From our coverage universe, the companies with the highest safety score are Ctrip.com International (CTRP), E-House (China) Holdings (EJ), and 3SBio Inc. (SSRX). A total of 24 Chinese stocks passed the Safety/Risk Test with a "High Safety" label, and another 20 names scored with "Moderate Safety". Among those 44 companies you will find only two that went public via Reverse Merger, Cogo Group (COGO) and American Oriental Bioengineering (AOB).

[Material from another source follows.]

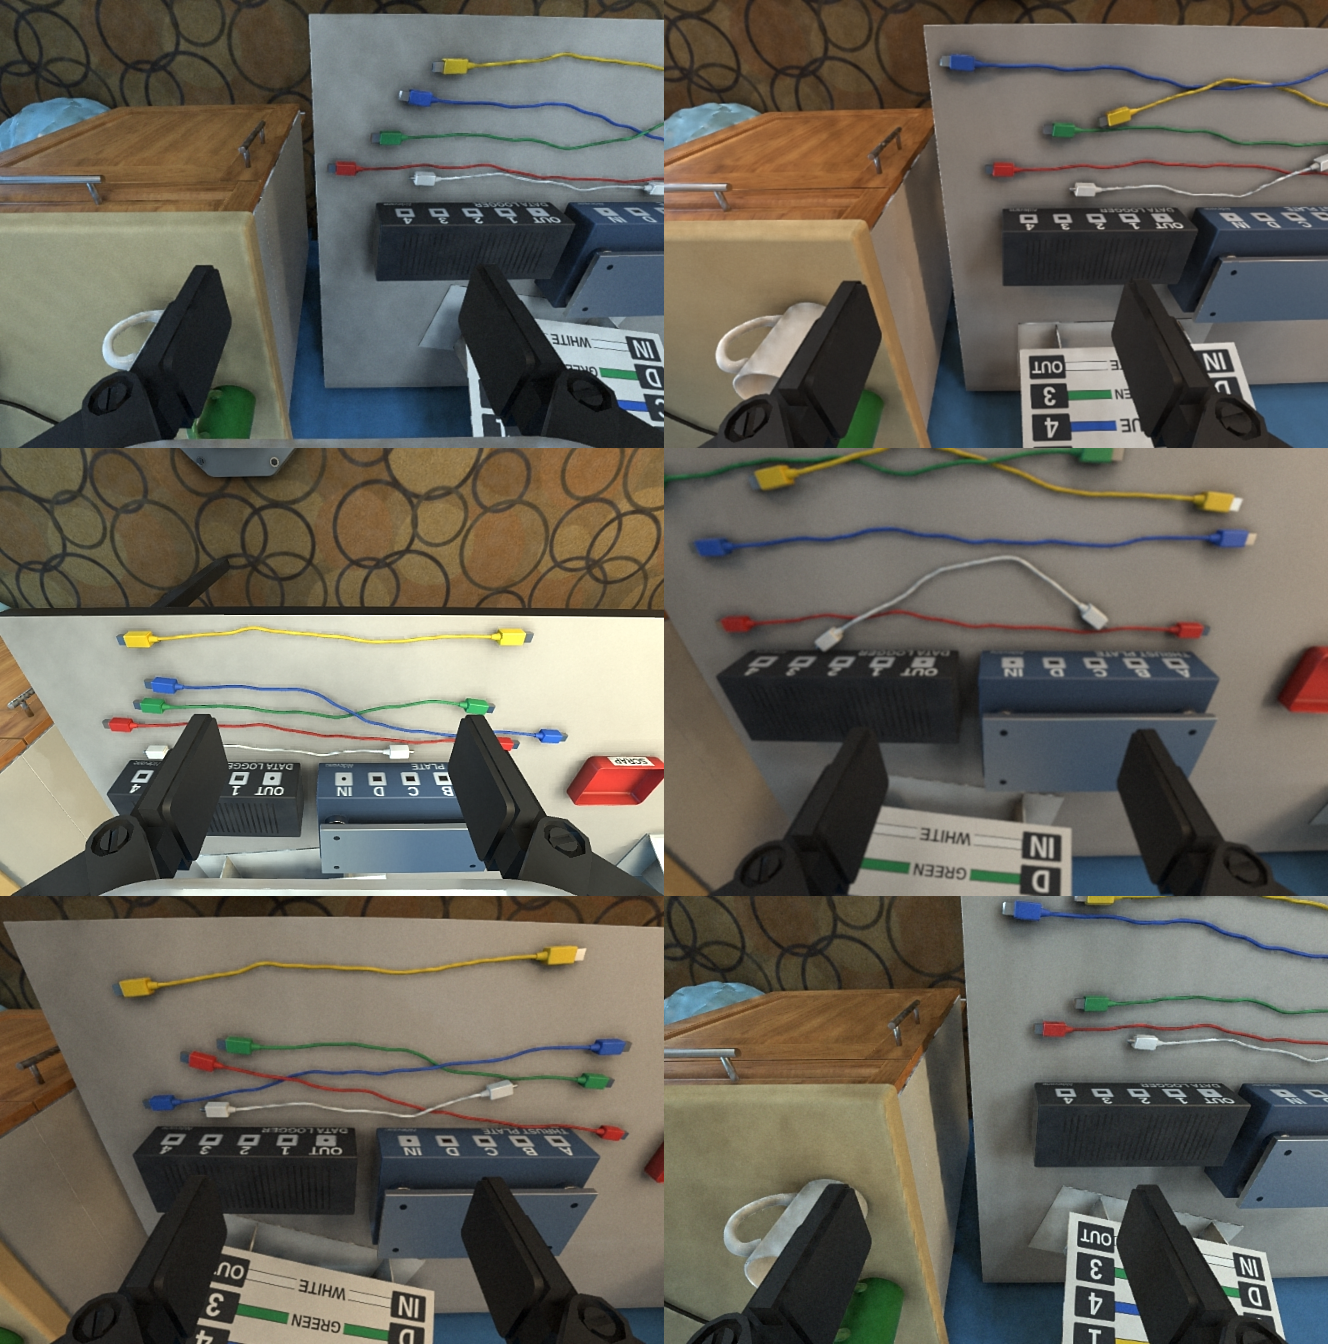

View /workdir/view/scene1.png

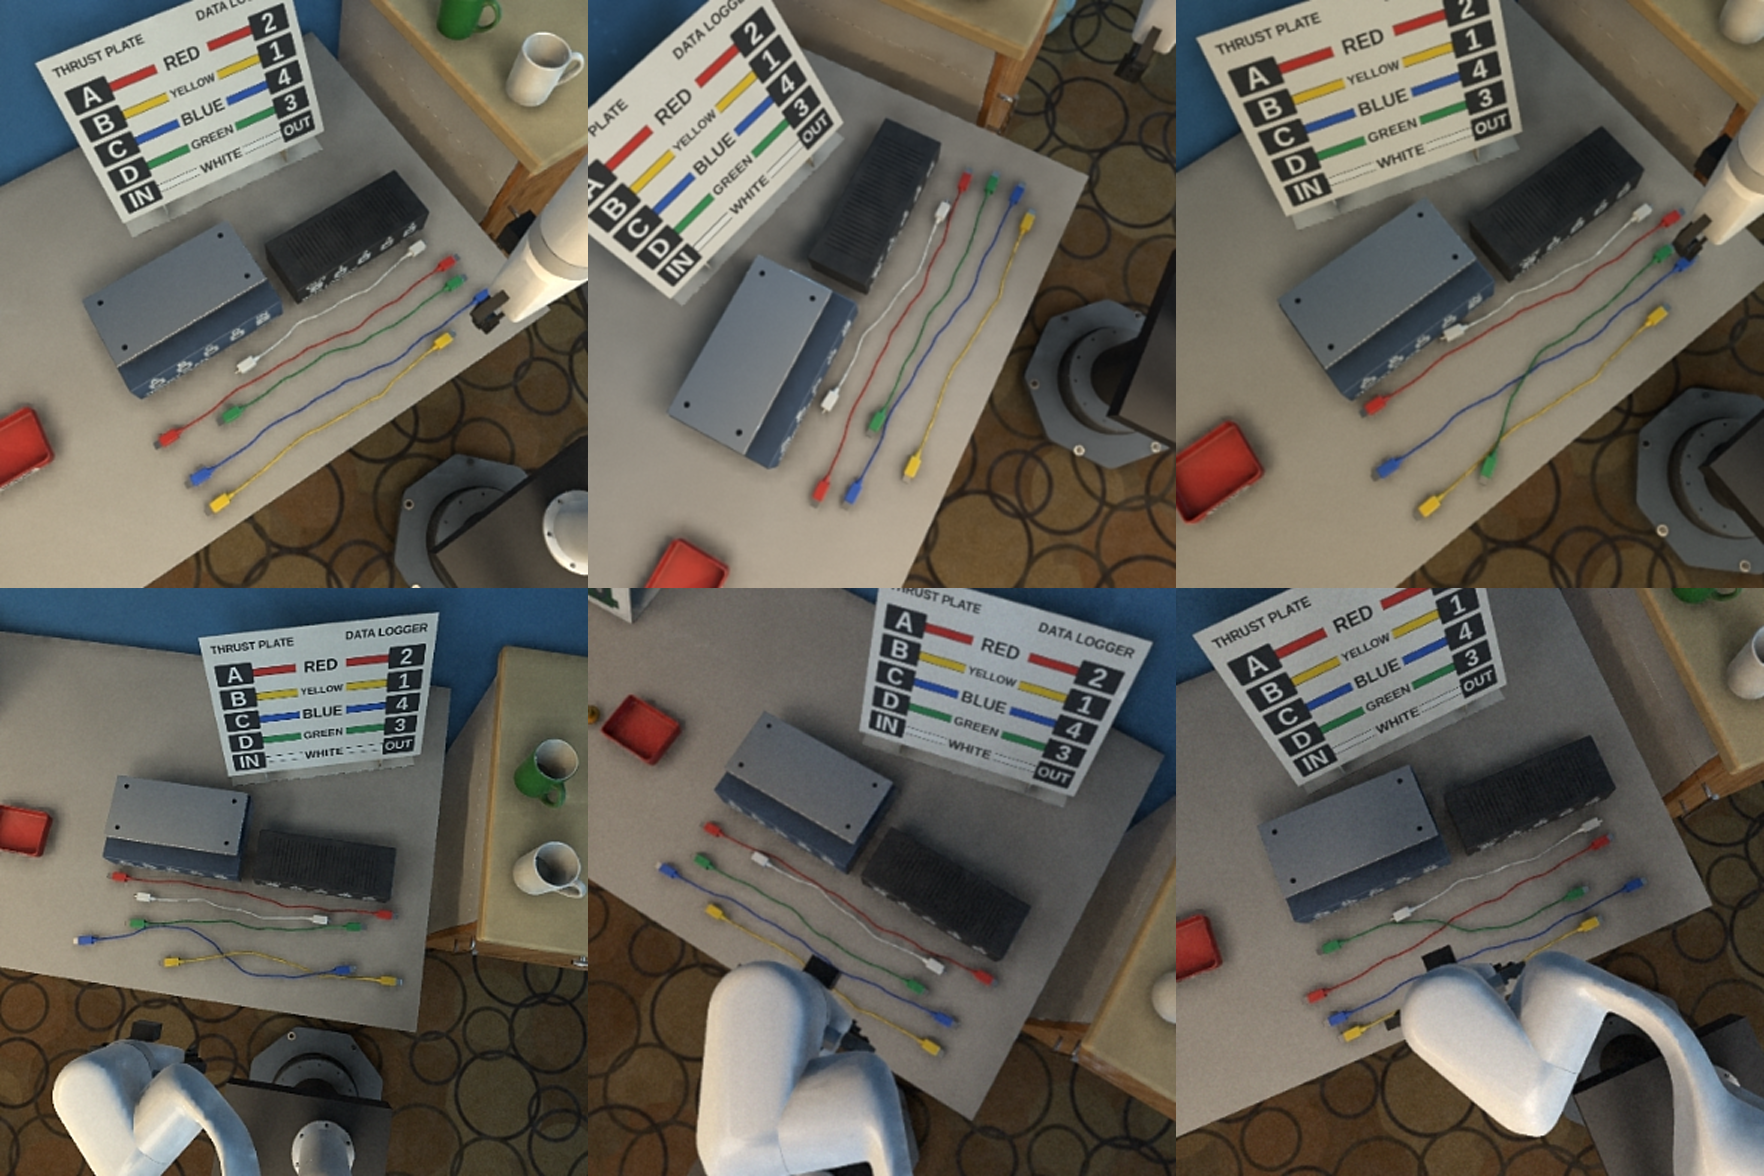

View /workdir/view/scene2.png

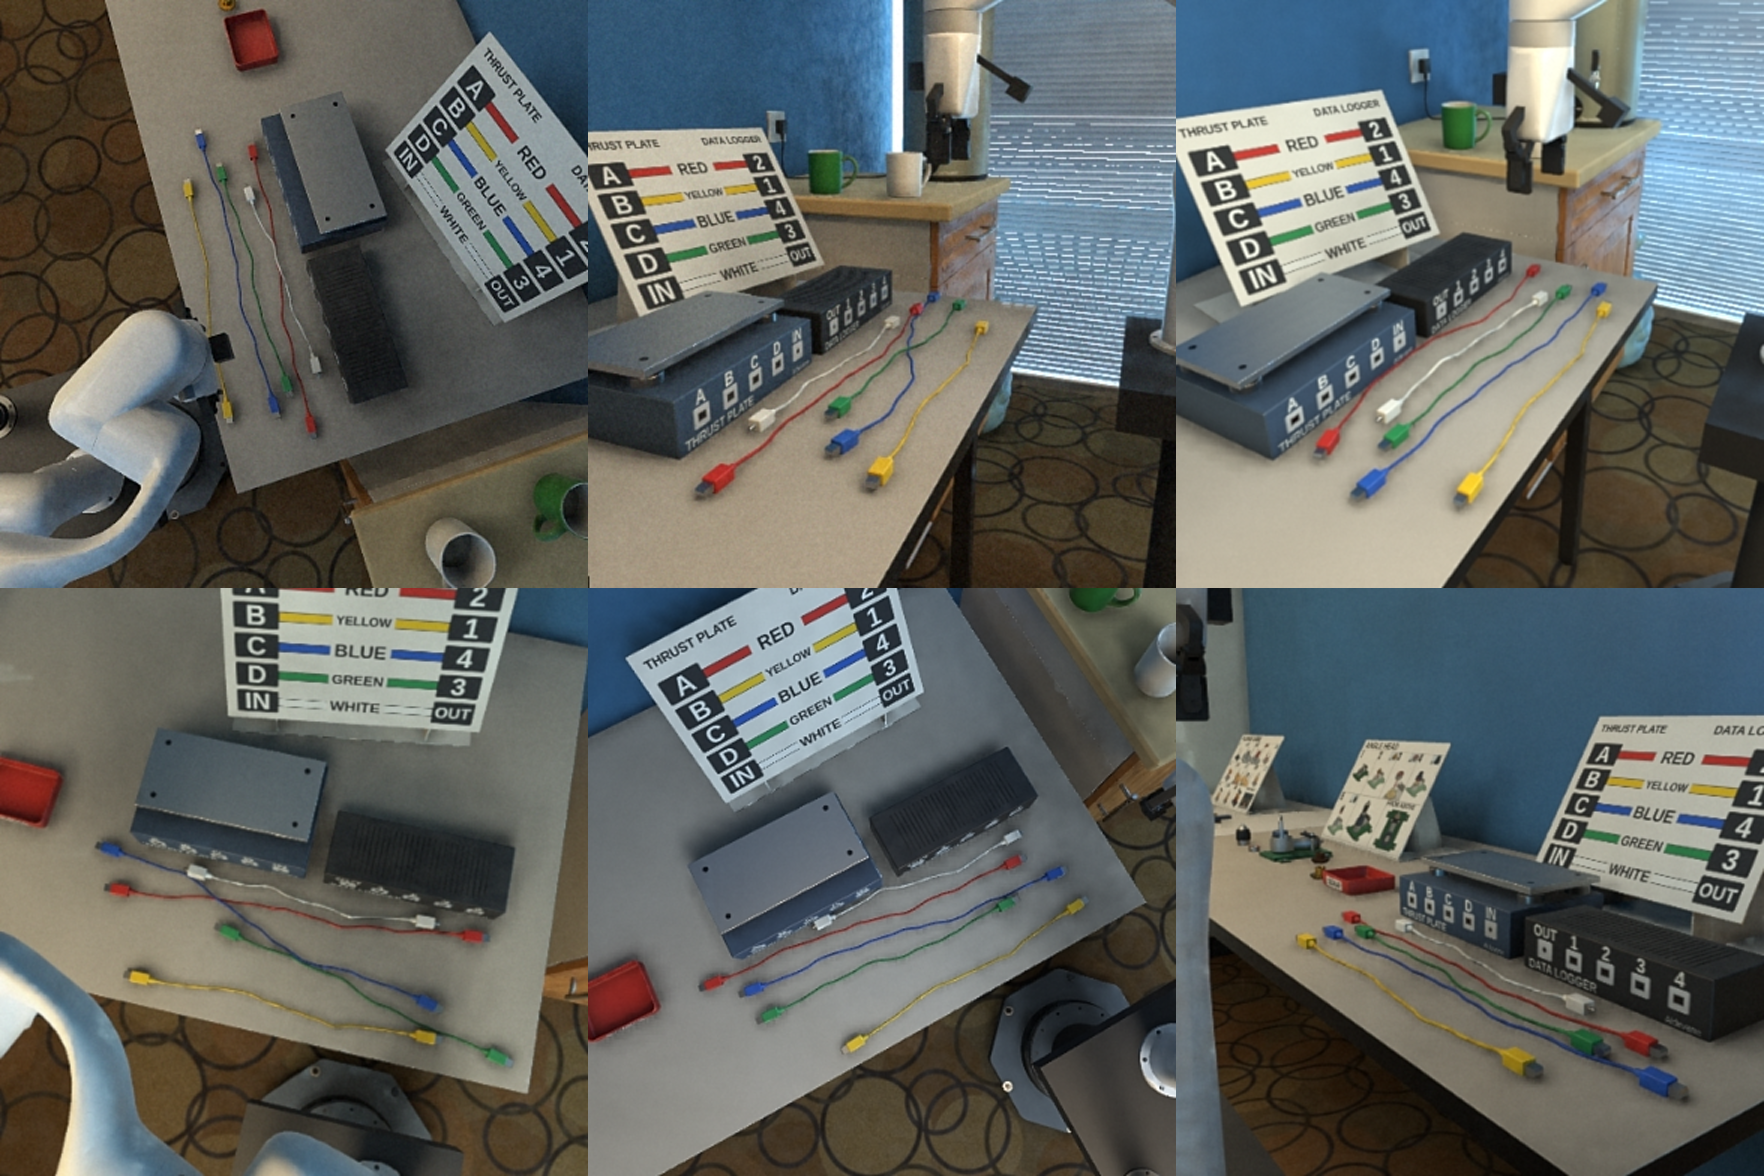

A total of 146 stocks failed the test with a "High Risk" or "Extreme Risk" label. The vast majority of them are Reverse Mergers or SPAC deals, but you will find a good number of regular IPOs in that group as well. The overall picture is terrifying. At the time of writing, nine companies do not have an auditor, and trading in 15 Chinese stocks is currently halted by the exchanges (not counting recently delisted CCME and CAGC). 37 companies have not filed their last quarterly or annual reports, some disappeared completely (CGDI, JADA), others filed a "going dark" Form 15 (GHNA, ENHD). I repeat, it is crucially important that you do your own research before taking a position in any of the "High Risk" or "Extreme Risk" stocks. If you don't have the time or means to do that, you should probably avoid this whole group of stocks.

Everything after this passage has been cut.